20301 "225 CONTROL", 20527

This ST-225 control board integrates the functions of both circuit boards in the ST-412/419 generation. Some functions have been integrated in LSI chips.

The PCB schematic and layout for 20301 are available, see st225/20301.

The PCB schematic and layout for 20527 are available, see st225/20527.

There are several variations of the 20301 board:

  • 1986 example: 74273, 2716, RP6 are not stuffed.

  • 1987 example: 74273, 2716, RP5, RP6, RP7, RP8, RP9, RP10, C18, C31, CR4, 7445(8C, 8B) are not stuffed. Q9 is replaced with a 620 ohm resistor between the emitter and base terminals. This disables the fancy pulldown resistors on the stepper motor circuit (probably a cost reduction).

Unlike the EPROM chip on the ST-251 boards, the 2716 chip seems to be used to store tables for controlling the stepper motor.

20301 to 20527 changes

  • A better LC power filter has been added to the 12V and 5V power inputs.
  • The two 7445 chips driving the stepper motor have been depopulated and all but one resistor array have been removed. Presumably a cost reduction.
  • The circuit driving the stepper motor chip's SET pin has been depopulated and jumpered with a resistor, probably a cost reduction.
  • The footprint for the 2716 EPROM and the 74273 latch (to support external firmware) have been removed completely.
  • The transistor driving the START#/RUN connection to the spindle driver has been swapped with a spare 7406.
  • Several discrete resistors in the spindle driver circuit have been incorporated into resistor arrays, including a fully custom array, the 12497-001 which contains a 3.3K, 470, 560, and 2.2K resistor.
  • The reference clock circuit driving the spindle motor control IC has changed, presumably to put less of a load on the 2MHz MCU crystal.
  • The transistor array and resistor arrays used to drive the read/write head center tap connections (as well as the two write current driver transistors) have been consolidated into LSI 10014-002.
  • Read/write channel SSI280 has been expanded and modified (now called 10206-002) with 3 additional one-shot timers in the pulse detector circuit as well as a more complex 2-part final differential signal filter. Compare this new design to the later ST-251.
  • New one-shot devices have been added to the MCU's read channel. This read channel allows the MCU to detect the index and guard band tracks recorded at manufacture time. Presumably these changes make the MCU's detection algorithms more tolerant of defects on these tracks. It is not known if drives with these boards have a different pattern recorded on the index and guard band tracks.
  • The reset signal pulse, derived from the DC_UNSAFE# signal comparators in the 10206-002, has been shortened significantly.
  • The hall sensor signal to the MCU is generated with a real one-shot chip instead of two chained flip flops with RC filters.

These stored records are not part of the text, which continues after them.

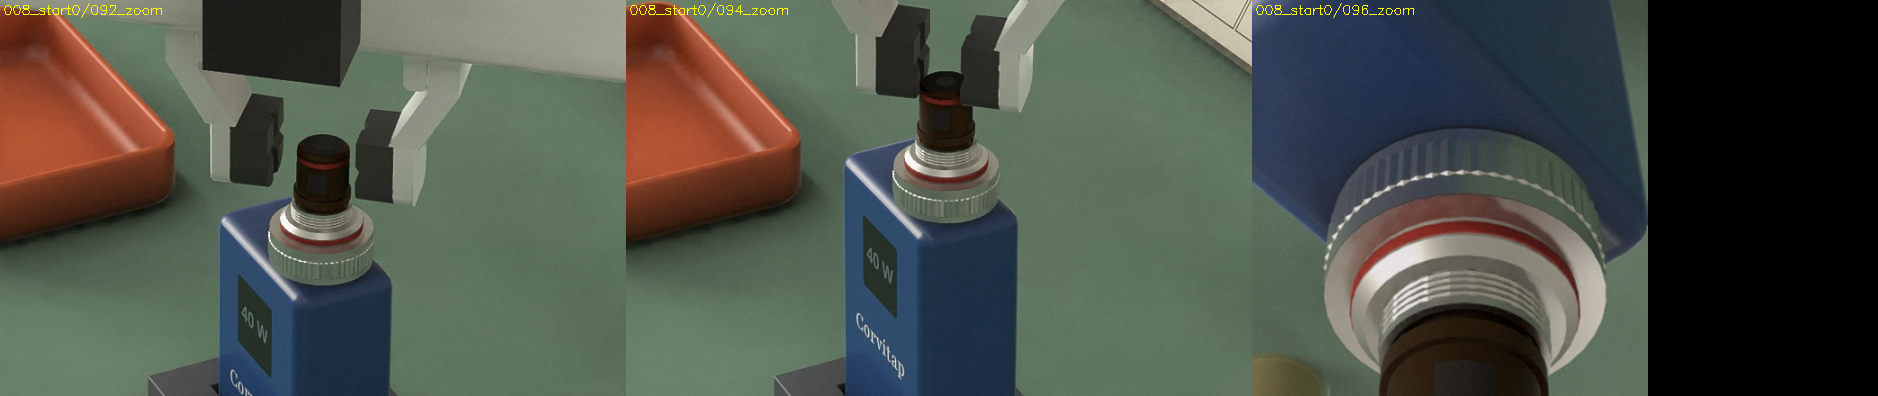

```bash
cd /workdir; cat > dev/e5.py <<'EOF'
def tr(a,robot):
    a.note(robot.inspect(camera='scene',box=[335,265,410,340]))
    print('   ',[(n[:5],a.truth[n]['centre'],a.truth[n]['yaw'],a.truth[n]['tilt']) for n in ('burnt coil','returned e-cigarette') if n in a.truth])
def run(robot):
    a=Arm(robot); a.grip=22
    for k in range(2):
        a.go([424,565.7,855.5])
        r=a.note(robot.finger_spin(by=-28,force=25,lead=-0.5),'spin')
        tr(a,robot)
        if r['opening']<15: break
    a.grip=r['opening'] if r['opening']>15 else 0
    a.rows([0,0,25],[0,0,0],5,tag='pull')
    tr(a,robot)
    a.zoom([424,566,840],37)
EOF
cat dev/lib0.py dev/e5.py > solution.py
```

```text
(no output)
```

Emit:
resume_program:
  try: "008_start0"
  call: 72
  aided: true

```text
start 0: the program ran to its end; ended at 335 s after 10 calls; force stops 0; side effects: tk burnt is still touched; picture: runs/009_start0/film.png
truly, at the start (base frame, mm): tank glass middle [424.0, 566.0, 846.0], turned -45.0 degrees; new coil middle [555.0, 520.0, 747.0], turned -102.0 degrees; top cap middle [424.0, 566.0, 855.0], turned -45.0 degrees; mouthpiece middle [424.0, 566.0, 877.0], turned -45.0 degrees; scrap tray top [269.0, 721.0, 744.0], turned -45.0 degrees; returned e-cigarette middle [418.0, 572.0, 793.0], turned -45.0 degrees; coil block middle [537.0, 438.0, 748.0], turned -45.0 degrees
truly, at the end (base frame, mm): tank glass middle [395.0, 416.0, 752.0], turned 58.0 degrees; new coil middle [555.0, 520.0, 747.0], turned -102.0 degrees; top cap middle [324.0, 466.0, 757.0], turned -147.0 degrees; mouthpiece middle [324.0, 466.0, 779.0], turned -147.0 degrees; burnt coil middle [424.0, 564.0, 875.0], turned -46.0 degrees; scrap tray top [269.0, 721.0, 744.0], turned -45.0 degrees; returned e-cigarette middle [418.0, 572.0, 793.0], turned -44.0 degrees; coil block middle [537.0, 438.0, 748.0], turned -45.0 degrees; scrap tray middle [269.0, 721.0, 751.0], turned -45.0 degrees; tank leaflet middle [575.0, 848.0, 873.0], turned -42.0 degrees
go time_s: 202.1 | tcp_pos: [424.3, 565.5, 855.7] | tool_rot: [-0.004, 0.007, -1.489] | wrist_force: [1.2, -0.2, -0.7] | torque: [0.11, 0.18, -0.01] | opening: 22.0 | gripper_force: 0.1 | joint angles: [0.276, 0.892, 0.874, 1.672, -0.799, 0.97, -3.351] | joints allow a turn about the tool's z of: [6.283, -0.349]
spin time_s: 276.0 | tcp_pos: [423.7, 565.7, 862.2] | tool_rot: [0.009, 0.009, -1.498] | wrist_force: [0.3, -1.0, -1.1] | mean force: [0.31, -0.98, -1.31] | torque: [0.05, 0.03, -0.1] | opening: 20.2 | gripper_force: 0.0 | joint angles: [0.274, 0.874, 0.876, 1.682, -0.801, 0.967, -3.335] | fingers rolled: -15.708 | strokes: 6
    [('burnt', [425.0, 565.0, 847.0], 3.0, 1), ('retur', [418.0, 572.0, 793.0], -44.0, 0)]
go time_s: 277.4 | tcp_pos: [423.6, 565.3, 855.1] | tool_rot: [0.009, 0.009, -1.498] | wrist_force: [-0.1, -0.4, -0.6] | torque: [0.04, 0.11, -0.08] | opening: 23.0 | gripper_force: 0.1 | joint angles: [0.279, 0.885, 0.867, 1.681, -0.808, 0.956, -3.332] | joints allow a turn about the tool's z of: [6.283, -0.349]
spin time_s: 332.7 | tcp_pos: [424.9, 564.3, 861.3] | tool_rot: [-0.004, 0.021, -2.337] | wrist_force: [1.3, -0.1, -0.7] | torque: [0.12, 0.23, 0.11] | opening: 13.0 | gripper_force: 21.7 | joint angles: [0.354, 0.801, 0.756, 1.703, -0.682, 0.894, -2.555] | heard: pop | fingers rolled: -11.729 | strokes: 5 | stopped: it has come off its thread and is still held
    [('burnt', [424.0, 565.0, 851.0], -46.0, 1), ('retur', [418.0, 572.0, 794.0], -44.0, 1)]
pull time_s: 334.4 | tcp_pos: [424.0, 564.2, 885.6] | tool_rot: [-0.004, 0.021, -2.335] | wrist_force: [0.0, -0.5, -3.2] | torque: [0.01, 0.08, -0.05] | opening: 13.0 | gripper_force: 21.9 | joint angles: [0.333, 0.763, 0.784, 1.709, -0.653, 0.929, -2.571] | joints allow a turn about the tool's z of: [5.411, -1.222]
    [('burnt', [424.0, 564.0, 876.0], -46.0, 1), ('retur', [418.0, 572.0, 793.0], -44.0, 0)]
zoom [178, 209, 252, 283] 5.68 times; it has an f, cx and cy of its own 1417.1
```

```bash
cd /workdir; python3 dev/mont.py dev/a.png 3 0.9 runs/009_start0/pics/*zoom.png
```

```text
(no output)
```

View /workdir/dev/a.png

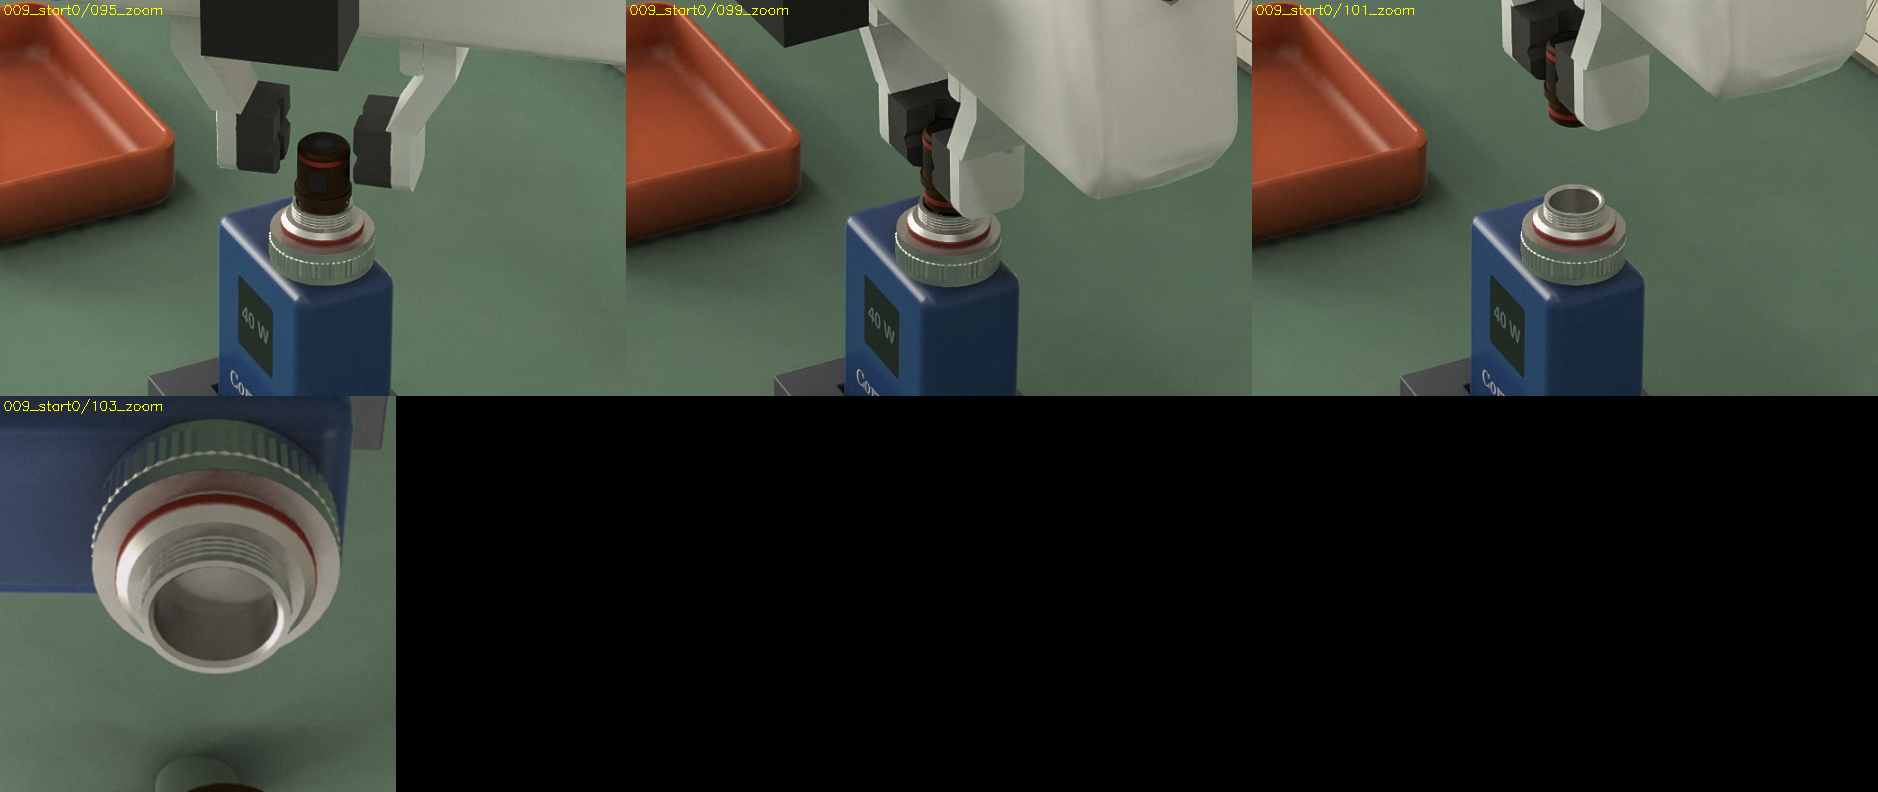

A note about 20527 to ST-251 boards, like the 20629

There appears to be a clear evolution between the 20527 ST-225 board and the early ST-251 board, the 20629.

  • The read channel is nearly identical, with the preamp and first stage filter being exactly the same. The second stage filter has been adjusted and the one-shots are different.
  • Support for two additional read/write heads has been added.
  • The spindle motor is now a three-phase BLDC (instead of 2-phase) with three hall effect sensors (instead of one). A single chip 3-phase motor driver has been bolted onto the existing speed control chip.
  • The stepper motor is now a really wild 5-phase custom design with a slew of new control chips, including a ring detector LSI that is used to optimize the motor voltage, and an auto-retract chip that takes care of parking the heads during a power-down. All this design effort almost halves the average seek time.
  • A new LSI incorporates the MCU read channel one-shot devices along with a bunch of discrete buffers.
  • The MCU's external ROM chip is back. Presumably this was used extensively for internal firmware development and left in the shipping product until mask ROM MCUs became available.

20427 "225N INTELLIGENT"

The PCB schematic and layout for 20427 are available, see st225n/20427. This board is used in the ST-225N.

This board has a read/write channel similar to the plain ST-225, but the rest of it is quite different. All of the chips are now surface mount, including the Seagate custom devices.

The stepper motor driver has been replaced with a simple off-the-shelf MC3479.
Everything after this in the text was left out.